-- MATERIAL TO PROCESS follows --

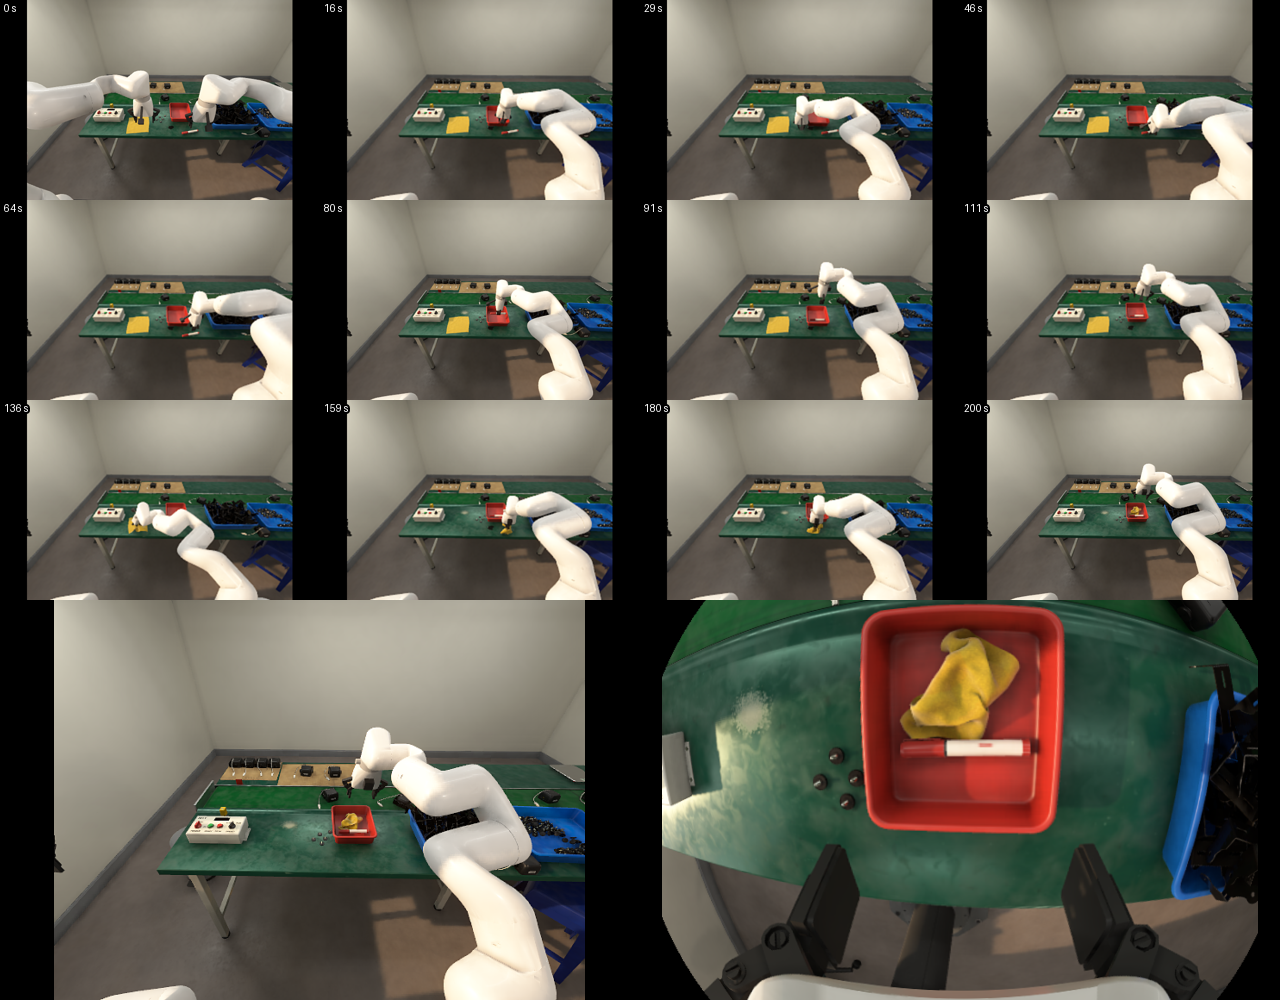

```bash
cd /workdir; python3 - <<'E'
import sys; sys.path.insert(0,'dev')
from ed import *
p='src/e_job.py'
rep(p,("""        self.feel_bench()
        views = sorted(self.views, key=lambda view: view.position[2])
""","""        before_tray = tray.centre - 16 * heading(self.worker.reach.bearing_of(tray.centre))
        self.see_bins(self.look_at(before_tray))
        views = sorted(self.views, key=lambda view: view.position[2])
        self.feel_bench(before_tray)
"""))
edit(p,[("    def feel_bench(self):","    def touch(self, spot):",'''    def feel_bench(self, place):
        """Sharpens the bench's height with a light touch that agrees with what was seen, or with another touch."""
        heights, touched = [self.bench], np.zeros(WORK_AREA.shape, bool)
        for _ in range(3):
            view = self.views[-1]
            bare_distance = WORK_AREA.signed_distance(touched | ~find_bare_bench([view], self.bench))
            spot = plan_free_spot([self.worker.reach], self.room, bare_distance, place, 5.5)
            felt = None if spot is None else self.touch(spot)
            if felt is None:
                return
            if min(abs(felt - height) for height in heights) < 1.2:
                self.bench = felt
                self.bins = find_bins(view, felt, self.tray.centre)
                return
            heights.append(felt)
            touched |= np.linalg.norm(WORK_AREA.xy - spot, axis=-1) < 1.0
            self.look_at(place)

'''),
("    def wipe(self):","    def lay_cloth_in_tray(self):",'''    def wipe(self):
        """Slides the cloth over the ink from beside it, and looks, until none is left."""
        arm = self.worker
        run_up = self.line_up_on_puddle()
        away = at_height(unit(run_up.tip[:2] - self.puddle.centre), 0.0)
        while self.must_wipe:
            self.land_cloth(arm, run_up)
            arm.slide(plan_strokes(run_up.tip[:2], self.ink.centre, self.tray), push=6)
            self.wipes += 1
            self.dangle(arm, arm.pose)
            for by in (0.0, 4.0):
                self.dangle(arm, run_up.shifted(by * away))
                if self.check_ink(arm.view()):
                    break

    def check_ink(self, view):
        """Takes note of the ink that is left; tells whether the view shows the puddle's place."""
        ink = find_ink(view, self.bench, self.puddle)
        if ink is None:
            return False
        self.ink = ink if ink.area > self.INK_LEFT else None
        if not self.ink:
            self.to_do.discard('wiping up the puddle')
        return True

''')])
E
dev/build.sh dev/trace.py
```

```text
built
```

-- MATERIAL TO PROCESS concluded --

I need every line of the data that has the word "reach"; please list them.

""","""        before_tray = tray.centre - 16 * heading(self.worker.reach.bearing_of(tray.centre))
            spot = plan_free_spot([self.worker.reach], self.room, bare_distance, place, 5.5)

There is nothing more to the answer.